Using simulations, we examined whether the presence of functional triploids would be sufficient to alter the evolutionary dynamics of mixed cytotype populations and enhance the spread of tetraploids. This approach differed from that of Felber & Bever (1997) in that they assumed that triploids produced equal frequencies of x and 2x pollen, and no 3x pollen. In contrast, the present data suggest that 3x pollen may not be uncommon. Simulation results herein, however, were similar in that the presence of functional triploids resulted in a stable equilibrium of diploid, tetraploid and triploid individuals. Moreover, as the fitness of triploids increased, the conditions for the spread of tetraploids generally improved, although the specific pattern depended on the relative fitnesses of diploids and tetraploids. When tetraploid fitness was less than diploid fitness, diploids persisted in the population and triploids were more common that tetraploids. When the relative fitness of tetraploids was one, increasing triploid fitness led to the exclusion of diploids and tetraploids were the most common cytotype. These results suggest that the production of tetraploids via triploid matings is sufficiently high to alter the fate of tetraploids in a diploid population.
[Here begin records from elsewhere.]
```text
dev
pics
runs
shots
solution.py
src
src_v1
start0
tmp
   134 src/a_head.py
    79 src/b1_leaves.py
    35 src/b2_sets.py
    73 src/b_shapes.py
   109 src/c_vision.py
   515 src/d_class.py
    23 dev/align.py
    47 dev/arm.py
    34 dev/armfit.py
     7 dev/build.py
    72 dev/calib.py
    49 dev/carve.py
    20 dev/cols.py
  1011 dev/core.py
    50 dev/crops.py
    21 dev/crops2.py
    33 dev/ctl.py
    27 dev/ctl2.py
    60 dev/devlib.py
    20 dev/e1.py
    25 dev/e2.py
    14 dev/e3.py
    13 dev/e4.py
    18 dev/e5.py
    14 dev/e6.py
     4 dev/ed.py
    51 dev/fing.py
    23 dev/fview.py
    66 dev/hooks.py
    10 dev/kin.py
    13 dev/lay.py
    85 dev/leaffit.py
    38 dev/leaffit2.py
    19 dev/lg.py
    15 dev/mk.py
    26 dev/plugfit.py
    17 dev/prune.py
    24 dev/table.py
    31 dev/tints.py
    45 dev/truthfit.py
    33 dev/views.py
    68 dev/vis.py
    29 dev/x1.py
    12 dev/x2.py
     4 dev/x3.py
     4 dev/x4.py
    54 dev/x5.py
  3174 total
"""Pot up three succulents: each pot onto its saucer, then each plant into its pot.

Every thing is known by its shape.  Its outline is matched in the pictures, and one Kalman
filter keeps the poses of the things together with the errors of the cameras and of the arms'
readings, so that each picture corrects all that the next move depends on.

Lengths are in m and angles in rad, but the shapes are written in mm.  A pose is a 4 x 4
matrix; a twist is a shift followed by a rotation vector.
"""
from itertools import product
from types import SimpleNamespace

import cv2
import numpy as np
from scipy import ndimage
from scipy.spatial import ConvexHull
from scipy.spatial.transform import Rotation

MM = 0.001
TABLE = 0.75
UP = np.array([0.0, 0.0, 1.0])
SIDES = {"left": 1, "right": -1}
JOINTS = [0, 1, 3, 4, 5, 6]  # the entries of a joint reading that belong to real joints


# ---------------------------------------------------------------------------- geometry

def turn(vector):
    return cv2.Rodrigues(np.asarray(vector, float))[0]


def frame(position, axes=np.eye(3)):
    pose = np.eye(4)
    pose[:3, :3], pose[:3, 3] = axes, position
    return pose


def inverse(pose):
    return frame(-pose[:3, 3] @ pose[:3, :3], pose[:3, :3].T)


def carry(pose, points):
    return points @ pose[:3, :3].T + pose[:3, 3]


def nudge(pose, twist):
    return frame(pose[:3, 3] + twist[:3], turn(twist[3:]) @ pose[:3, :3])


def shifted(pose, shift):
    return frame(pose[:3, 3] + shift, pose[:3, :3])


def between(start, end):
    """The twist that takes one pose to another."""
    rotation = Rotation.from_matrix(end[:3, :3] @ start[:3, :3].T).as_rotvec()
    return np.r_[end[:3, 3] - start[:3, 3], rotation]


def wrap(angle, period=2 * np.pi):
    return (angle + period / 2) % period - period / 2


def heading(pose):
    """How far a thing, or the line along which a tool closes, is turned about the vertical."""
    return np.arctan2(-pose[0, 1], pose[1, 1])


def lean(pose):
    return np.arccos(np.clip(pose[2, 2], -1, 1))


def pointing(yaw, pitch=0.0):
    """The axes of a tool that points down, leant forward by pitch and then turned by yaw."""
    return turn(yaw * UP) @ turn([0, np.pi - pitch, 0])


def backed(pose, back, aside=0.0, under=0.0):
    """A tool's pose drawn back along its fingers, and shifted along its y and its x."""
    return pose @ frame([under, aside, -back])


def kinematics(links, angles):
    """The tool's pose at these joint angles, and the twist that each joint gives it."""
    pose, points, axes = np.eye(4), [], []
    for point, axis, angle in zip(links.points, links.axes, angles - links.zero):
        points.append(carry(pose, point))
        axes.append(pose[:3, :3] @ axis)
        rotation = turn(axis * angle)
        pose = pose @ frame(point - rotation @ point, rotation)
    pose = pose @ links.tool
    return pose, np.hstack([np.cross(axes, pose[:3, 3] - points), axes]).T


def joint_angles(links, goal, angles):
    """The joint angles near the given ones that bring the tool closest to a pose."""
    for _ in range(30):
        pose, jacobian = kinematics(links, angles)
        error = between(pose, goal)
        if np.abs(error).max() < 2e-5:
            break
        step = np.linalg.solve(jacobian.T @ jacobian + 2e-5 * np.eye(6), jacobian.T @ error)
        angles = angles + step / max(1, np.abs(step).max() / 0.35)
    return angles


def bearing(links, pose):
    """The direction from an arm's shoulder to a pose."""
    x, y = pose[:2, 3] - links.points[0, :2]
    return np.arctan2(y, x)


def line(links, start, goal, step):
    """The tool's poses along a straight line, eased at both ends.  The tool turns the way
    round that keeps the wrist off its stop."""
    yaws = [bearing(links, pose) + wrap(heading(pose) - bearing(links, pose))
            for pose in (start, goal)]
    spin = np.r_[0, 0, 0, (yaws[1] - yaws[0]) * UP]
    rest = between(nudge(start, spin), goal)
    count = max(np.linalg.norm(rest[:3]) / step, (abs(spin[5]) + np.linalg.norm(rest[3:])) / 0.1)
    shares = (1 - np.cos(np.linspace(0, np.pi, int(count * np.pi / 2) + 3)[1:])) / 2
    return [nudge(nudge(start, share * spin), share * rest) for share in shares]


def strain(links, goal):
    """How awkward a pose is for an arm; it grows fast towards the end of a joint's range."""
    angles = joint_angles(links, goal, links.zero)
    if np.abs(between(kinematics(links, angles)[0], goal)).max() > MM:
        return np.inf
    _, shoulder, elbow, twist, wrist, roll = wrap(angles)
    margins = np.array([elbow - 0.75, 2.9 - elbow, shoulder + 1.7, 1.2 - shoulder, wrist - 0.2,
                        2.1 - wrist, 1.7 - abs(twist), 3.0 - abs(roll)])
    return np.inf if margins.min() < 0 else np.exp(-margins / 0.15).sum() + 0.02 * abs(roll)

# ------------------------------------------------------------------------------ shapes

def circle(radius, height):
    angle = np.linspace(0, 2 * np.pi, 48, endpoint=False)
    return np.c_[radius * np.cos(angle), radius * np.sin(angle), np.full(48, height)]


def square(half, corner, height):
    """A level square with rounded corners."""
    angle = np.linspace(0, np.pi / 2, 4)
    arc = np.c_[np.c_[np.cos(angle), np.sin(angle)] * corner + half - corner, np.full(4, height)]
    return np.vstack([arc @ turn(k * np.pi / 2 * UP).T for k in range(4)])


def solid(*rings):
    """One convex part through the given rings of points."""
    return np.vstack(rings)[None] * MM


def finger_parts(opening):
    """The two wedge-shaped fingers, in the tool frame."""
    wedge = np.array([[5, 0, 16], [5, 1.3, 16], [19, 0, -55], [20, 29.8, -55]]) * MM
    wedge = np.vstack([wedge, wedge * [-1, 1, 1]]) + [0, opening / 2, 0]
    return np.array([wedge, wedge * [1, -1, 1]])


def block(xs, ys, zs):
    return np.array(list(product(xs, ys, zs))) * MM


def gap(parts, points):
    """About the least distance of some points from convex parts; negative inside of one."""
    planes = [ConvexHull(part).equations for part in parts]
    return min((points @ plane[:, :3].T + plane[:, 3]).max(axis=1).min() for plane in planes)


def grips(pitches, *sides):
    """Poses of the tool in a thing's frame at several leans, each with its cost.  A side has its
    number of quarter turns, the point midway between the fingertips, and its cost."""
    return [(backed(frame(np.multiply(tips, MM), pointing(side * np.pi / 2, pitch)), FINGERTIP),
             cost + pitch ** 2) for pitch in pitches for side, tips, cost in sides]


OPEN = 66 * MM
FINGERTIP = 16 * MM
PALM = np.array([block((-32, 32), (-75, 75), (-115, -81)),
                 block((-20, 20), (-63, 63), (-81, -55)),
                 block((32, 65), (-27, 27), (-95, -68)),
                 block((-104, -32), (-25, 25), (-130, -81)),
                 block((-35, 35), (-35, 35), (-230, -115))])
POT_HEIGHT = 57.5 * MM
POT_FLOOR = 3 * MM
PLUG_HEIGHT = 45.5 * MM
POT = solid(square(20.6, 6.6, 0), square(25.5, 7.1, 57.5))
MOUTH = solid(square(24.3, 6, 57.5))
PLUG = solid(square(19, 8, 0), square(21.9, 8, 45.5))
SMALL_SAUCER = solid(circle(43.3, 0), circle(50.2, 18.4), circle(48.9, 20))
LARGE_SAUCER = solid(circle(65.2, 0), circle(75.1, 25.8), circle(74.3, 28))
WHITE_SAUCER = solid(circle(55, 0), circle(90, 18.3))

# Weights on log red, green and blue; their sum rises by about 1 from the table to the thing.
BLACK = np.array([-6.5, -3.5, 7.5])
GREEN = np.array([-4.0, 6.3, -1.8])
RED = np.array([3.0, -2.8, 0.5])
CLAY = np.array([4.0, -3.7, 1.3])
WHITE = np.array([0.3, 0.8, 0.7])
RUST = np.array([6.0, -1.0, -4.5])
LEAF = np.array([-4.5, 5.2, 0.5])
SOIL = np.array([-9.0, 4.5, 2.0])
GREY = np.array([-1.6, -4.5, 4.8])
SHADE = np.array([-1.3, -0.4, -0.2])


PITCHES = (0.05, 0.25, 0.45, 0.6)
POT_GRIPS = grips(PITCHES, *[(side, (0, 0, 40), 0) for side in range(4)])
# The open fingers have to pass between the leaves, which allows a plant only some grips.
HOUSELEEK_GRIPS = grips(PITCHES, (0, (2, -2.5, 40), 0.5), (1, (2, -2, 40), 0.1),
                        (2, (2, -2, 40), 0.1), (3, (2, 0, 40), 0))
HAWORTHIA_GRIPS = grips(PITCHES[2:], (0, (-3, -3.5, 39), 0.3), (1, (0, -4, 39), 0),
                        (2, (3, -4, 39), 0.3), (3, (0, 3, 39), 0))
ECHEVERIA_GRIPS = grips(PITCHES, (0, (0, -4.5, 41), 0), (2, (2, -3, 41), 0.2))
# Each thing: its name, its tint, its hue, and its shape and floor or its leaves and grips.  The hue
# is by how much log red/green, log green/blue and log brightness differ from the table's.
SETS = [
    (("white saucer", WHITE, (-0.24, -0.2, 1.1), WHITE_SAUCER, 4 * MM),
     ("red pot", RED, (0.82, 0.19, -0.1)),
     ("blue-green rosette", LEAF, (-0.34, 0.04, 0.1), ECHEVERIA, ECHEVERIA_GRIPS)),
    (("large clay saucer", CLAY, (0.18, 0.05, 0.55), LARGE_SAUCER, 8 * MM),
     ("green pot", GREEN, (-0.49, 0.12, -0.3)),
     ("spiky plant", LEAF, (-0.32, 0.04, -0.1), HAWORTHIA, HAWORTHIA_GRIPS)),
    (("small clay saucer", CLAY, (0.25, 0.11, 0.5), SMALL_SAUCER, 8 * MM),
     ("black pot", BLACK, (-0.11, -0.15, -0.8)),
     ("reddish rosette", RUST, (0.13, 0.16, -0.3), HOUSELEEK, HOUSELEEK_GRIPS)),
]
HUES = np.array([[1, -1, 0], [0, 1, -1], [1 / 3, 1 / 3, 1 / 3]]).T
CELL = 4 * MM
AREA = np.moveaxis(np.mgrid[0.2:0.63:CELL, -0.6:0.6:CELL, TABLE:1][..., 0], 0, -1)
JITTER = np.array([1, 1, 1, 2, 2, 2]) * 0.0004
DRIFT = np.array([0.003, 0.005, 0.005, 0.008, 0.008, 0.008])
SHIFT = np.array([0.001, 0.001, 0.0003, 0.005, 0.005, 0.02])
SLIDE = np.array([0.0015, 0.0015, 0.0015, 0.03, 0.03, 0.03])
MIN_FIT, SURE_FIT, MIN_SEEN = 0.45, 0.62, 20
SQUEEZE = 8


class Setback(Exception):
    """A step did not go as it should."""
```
However, in simulations using the fitness relationships measured in greenhouse populations of C. angustifolium, the presence of triploids had little impact on the likelihood of tetraploid establishment compared to theoretical models lacking triploids (Felber, 1991). In the absence of unreduced gametes, tetraploids are expected to spread to fixation once they have exceeded a frequency of 50%. In our study, the equilibrium frequency of tetraploids was non-negligible when their initial frequency was > 40% and at higher frequencies some diploids still persisted. This suggests that, while recurrent tetraploid production via triploids alters the evolutionary dynamics of mixed populations, under most conditions it is insufficient to overcome the large fitness disadvantage experienced by triploids and tetraploids in C. angustifolium.

The significance of intercytotype matings for C. angustifolium is determined not only by their fecundity and resulting offspring ploidies, but also by the likelihood of such matings occurring in natural populations. In allopatric populations, which predominate in the northern and southern portions of the geographical range, most matings are assortative and intercytotype crosses are therefore of little consequence. Within the contact zone, however, diploids, triploids and tetraploids are found with regular occurrence (Husband & Schemske, 1998; Husband, unpubl.), often in close proximity. Matings between cytotypes in sympatry are often restricted by divergent flowering times and pollinator behaviour (Husband & Schemske, 2000). However, the existence of triploids is evidence that intercytotype mating occurs and the overlap in flowering times, particularly between triploids and tetraploids (Burton & Husband, 2000), suggesting that matings between diploids, triploids and tetraploids may have important consequences for the nature of interactions between ploidies, the likelihood of cytotype coexistence and the geographical position of the contact zone.